Salambò di Flaubert e l'eros (totale) della letteratura

Nel 1862, esattamente 155 anni fa, veniva pubblicato il romanzo storico dello scrittore francese ambientato nella Cartagine del III secolo avanti Cristo che ha affascinato intere generazioni

Salambò di Flaubert e l'eros (totale) della letteratura

Se ne può scrivere solo con l’odio innamorato dell’amante lasciato nel talamo fumante. Quando si chiude l’ultima pagina, l’ultima riga, l’ultima solenne e fatale parola si sprofonda nella disperazione dell’abbandono. Veramente vuoi già andartene per sempre, maledetta Salambò?

Gustave Flaubert è genio assoluto e a distanza di oltre un secolo e mezzo dalla sua prima apparizione, Salambò non risente del tempo. È quello che fanno i classici. In Salambò, romanzo storico ambientato nella Cartagine del III secolo avanti Cristo, al tempo della rivolta dei mercenari, c’è l’anthropos, tutto e senza censure, declinato nella chiave di lettura eterna dell’eros.

L’eros di Cartagine trasuda da ogni pagina, che profuma di sicomori e di sudore. La penna di Flaubert restituisce la sua feroce lussuria all’Africa antichissima, liberando profumi, colori e odori che solo nei classici della latinità o della grecità si possono cogliere.

L’eros dei mercenari, affamati, violenti per l’inganno dei furbastri del potere, e poi disperati, gocciola via come una rugiada di sangue. L’eros infame del sacerdote eunuco Schahabarim è un inno alla tragedia dell’incompiuto; quello dissoluto di Annone che mangia lingue di fenicottero è lebbra e corruzione, l’eros di Amilcare Barca, che di Salambò è padre, aspira a possedere tutta una città, è totale.

L’eros nell’ambizione, quello che disinibisce e anima Spendio e Narr’havas. L’uno, Scapino in armi. L’altro un nobile principe numida. Il primo ricottaro (nel senso di pappone, magnaccia) e il secondo erede di un gran regno che dà in olocausto alle sue personalissime aspirazione di gloria. Uguali e uniti da un ego smisurato, al punto da giustificarsi nel tradimento.

E sempre sotto il vessillo dell’eros, stavolta antichissimo, ancestrale, si svolge la storia tra i due grandi protagonisti del romanzo storico di Flaubert. Eros che si intreccia a quello misterico e tabù degli dèi.

Matho, eroico fino all’annullamento di sé, scippa il velo sacro alla dea Tanit, cui Salambò è più devota che alla sua stessa vita. Matho splendente e potente come un Moloch, eppure debole come un uomo divorato dalla passione, possiede quello che Omero avrebbe chiamato (con termine difficilmente traducibile in italiano) il geras.

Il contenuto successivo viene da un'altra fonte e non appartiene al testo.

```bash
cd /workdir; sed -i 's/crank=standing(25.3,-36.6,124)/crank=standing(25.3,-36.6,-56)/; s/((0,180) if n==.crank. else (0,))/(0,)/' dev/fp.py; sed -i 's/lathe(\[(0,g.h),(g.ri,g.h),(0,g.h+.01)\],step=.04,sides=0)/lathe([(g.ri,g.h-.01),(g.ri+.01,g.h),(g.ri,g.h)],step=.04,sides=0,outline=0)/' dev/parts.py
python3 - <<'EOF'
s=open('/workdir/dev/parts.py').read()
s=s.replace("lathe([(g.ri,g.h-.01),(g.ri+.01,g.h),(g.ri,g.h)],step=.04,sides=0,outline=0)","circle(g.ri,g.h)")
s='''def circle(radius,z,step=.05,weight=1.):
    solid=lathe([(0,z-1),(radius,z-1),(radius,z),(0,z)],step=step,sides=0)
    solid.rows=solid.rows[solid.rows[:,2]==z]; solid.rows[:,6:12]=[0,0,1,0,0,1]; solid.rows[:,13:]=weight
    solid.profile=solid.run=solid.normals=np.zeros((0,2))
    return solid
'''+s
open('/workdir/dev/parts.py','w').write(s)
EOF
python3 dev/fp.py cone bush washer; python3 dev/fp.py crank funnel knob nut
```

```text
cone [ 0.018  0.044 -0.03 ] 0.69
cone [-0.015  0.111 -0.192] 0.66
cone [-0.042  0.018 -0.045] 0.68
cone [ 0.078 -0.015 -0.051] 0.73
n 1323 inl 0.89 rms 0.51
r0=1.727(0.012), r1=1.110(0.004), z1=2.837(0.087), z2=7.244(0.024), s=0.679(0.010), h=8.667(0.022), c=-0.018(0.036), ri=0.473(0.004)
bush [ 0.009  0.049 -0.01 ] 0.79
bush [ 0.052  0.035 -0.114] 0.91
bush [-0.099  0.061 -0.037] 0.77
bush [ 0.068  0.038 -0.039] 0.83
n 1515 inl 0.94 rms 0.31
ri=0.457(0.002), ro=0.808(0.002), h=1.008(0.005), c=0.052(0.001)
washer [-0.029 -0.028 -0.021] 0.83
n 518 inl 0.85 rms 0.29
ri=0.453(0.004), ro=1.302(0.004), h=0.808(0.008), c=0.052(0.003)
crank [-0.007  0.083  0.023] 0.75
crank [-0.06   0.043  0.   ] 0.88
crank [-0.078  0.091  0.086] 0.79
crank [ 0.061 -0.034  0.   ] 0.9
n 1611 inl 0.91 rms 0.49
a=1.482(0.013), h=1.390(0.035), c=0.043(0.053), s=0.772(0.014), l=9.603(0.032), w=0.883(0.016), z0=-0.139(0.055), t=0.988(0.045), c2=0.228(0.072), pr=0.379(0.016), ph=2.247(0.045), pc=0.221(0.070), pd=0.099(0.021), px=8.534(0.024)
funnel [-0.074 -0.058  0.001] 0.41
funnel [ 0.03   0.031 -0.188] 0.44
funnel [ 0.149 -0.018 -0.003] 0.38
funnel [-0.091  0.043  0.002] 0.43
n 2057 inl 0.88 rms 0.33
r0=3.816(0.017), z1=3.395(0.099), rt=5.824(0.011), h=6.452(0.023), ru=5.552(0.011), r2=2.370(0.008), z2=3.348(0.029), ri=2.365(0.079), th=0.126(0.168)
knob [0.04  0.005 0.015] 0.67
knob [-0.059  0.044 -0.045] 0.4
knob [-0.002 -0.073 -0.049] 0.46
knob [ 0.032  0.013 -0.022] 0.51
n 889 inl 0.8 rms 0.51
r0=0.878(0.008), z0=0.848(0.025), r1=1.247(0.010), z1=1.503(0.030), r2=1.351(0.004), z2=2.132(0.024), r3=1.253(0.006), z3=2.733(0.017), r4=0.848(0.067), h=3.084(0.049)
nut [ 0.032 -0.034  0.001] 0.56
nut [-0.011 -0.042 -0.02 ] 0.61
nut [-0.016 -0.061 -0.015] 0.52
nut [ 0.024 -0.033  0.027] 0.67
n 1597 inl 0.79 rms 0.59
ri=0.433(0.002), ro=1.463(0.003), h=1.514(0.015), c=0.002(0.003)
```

Si fa, in pratica, semidio.

Salambò, incarnazione della dea Tanit è costretta ad amarlo d’amore proibito e intimo. Si credeva una divinità, scopre che Matho la domina senza neppur torcerle un capello. La condanna a scendere dalla Luna. Quell’amore che la domina e la affascina, si fa assassino, reclama il sangue. Da vergine casta diventa una regina cattiva, come quelle delle fiabe.

Eros infatti è compagno di Thanatos, non di altri. Perciò Salambò reclama il sacrificio di Matho, è per questo che in meno di trecento pagine muoiono decine di migliaia di uomini e donne, dilaniate dalle passioni, dalla rabbia, dagli elefanti, dalle malattie, dalla fame, dall’assedio, dalla pietas fraintesa. In questa chiave, il sacrificio di Cartagine è puro erotismo.

Una figura sola pare lontanissima, eppure gigantesca. È quella del piccolo Annibale, nascosto dal padre Amilcare lontano dalla corruzione di quella Patria che ha imparato ad amare solo standoci lontano. Il profilo eroico del condottiero bambino sovrasta persino quello del padre. È un presagio, un prodigio. Di grandezza e riscatto.

Flaubert, che c’ha messo dieci anni solo per rifinirlo, ha scritto quello che forse è l’ultimo capolavoro autenticamente grecoromano.

Fu pubblicato per la prima volta giusto centocinquantacinque anni fa, nel 1862. E va assolutamente riletto, oggi più che mai nell’epoca in cui l’Europa, per ragioni di bassissima bottega, disconosce sé stessa e rinnega la sua anima.